Author: Adam Shatz
Publication: The New York Times
Date: October 28, 2001
URL: http://www.nytimes.com/2001/10/28/magazine/28QUESTIONS.html
Q.: Although your prose has been
universally praised, you remain an object of considerable controversy.
You have been charged with insensitivity and pandering to Western prejudices
in your writings about Islam.
A.: Well, that is the trouble with
writing about Muslim people. There are people of the universities who want
to run you out of town, and they're paid to, and so they pay no attention
to what you actually say.
Q.: You have described the Taliban
as vermin.
A.: No, that's my wife! She's a
Pakistani journalist who for many years wrote a column. She writes from
that kind of perspective.
Q.: Are you surprised by Osama bin
Laden's support in Pakistan, Indonesia, Malaysia and Iran -- countries
you wrote about in your travel books on Islam?
A.: No, because these are the converted
peoples of Islam. To put it brutally, these are the people who are not
Arabs. Part of the neurosis of the convert is that he always has to prove
himself. He has to be more royalist than the king, as the French say.

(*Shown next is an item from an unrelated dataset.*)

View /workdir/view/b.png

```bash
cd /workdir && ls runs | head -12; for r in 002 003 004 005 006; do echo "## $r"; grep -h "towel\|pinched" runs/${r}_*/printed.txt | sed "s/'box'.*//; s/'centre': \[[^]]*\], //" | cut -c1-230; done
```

Q.: Is this what you mean when you
write about Islam's imperial drive to extend its reach and root out the
unbeliever?
A.: Yes. It is not the unbeliever
as the other person so much as the remnant of the unbeliever in one's customs
and in one's ways of thinking. It's this wish to destroy the past, the
ancient soul, the unregenerate soul. This is the great neurosis of the
converted.
Q.: What then makes Islam's appeal
so potent?
A.: I'll tell you something from
the eighth century. The first province of India to be conquered was the
province of Sindh, which is today part of Pakistan. The king of Sindh resisted
quite well. Then one day it was reported to him how the invaders said their
prayers in unity as one man, and the king became frightened. He understood
that this was a new force in the world, and it is what in fact Muslims
are very proud of: the union of people. That idea of brotherhood is very
powerful.
Q.: What about nonfundamentalist
Islam?
A.: I think it is a contradiction.
It can always be called up to drown and overwhelm every movement. The idea
in Islam, the most important thing, is paradise. No one can be a moderate
in wishing to go to paradise.
The idea of a moderate state is
something cooked up by politicians looking to get a few loans here and
there.
Q.: What do you think were the causes
of Sept. 11?
A.: It had no cause. Religious
hate, religious motivation, was the primary thing. I don't think it was
because of American foreign policy. There is a passage in one of the Conrad
short stories of the East Indies where the savage finds himself with his
hands bare in the world, and he lets out a howl of anger. I think that,
in its essence, is what is happening. The world is getting more and more
out of reach of simple people who have only religion. And the more they
depend on religion, which of course solves nothing, the more the world
gets out of reach. The oil money in the 70's gave the illusion that power
had come to the Islamic world.
It was as though up there was a
divine supermarket, and at last it had become open to people in the Muslim
world. They didn't understand that the goods that gave them power in the
end were made by another civilization. That was intolerable to accept,
and it remains intolerable.
Q.: Do you think the events of Sept.
11 influenced the committee's decision to give you the Nobel Prize?
A.: I don't know. I thought beginning
in 1973 that I was being considered. And then I felt that great campaigns
had been waged against me, quite successfully.
Q.: By whom?
A.: People who were pillorying
me as a racist and anti the third world.
Q.: Do you find the controversy
around your work exhausting?
A.: No, it doesn't bother me at
all. It's important for writers to generate this kind of hostility. If
a writer doesn't generate hostility, he is dead.
Q.: You have admitted that you are
no historian of Islam. Which scholars of Islam do you rely on?
A.: No, no, no! I travel, and I
meet people, and they tell me about their lives. I don't need to read the
scholars. If I travel in India or Africa, the best way to go is with a
very blank mind and let the facts emerge.
A scholar would look at these people
and draw conclusions. I don't do that. The reader looks at these people
and makes a pattern, and the pattern depends on the reader.